English football administrator, President of the Football Association (1878 - 1955)

Sir Amos Brook Hirst, OBE (6 December 1878 – 26 November 1955) was an English football administrator and legal professional most associated with Huddersfield Town F.C., who served as chairman of The Football Association (FA) from 1941 to 1955.

==Biography==
Hirst was born in Huddersfield, West Riding of Yorkshire, in 1878, where he attended Longwood Grammar School and Huddersfield College. Hirst was a keen rugby player in his youth before suffering a shoulder injury, and turned to football as a result. Hirst practiced as a solicitor for several years and was subsequently appointed the county court registrar for the Huddersfield, Halifax and Dewsbury districts in 1927; Hirst also briefly served as Huddersfield's deputy coroner. Hirst retired as the district's registrar in 1949. Hirst married Violet Hilda Woolven in 1906, they had a son, Geoffrey, and a daughter, Betty. Hirst lived at 'Brookleigh' on New Hey Road in Huddersfield. Hirst was buried at Salendine Nook's Baptist Chapel.

===Football===
Hirst helped found Huddersfield Town F.C. and was the club's inaugural vice-president; Hirst was also elected onto the club's board upon its founding as a limited company. Hirst was one of a number of local Huddersfield dignitaries who prevented the club being moved to Leeds after the First World War. Hirst was subsequently chairman of Huddersfield during its period of greatest success, when the club won the Football League's Championship for three years in succession, in the 1923–24, 1924–25 and 1925–26 seasons. Hirst was the chairman of Huddersfield from 1925 to 1941.
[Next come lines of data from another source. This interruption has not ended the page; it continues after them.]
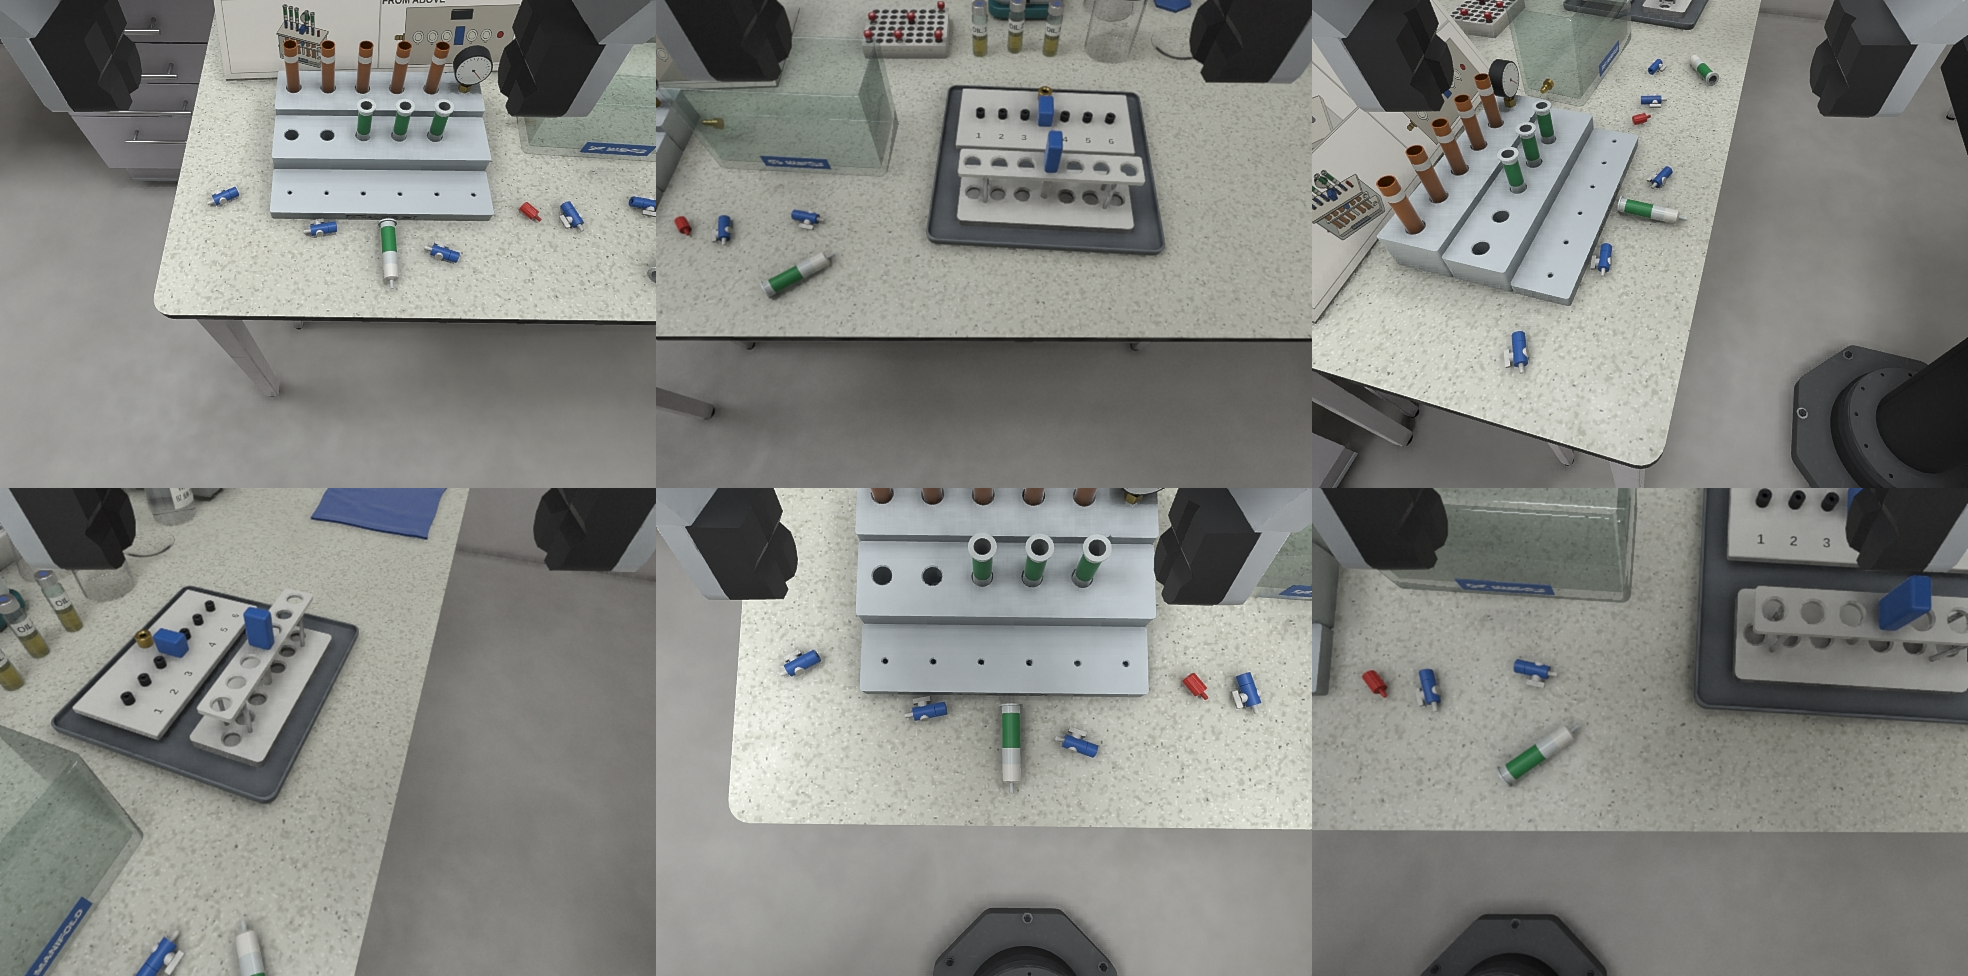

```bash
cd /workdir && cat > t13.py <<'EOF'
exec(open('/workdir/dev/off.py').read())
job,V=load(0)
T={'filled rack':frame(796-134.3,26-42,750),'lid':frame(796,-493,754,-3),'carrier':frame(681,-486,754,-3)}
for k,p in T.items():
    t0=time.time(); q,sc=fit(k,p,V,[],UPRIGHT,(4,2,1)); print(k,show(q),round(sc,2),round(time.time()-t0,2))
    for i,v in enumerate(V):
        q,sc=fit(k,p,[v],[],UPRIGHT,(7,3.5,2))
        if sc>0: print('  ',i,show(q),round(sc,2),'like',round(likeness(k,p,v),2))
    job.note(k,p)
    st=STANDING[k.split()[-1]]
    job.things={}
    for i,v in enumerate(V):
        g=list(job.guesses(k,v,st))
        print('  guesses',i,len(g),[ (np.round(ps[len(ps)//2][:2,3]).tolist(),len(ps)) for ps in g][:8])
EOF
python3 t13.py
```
Hirst began his participation in national football administration when he served on the Football League's management committee from 1931 to 1939, and subsequently the league's vice-president from 1939 before his election as the chairman of The Football Association in 1941.

Suffering from ill health, Hirst resigned the chairmanship of the FA in May 1955 and was succeeded by Arthur Drewry. The England national football team wore black armbands to commemorate Hirst at their international friendly against Spain at Wembley Stadium on 30 November 1955, which England won 4-1.

===Honours===
Hirst was appointed an Officer of the Order of the British Empire (OBE) in the 1948 Birthday Honours, and knighted in the New Year's Honours of 1954; his knighthood was bestowed by Queen Elizabeth The Queen Mother at Buckingham Palace. Hirst was appointed a chevalier of the French Legion of Honour in 1953, the honour awarded at the FA's 90th Anniversary dinner at the Dorchester Hotel in London. The FA's celebration was held as it coincided with the coronation of Queen Elizabeth II.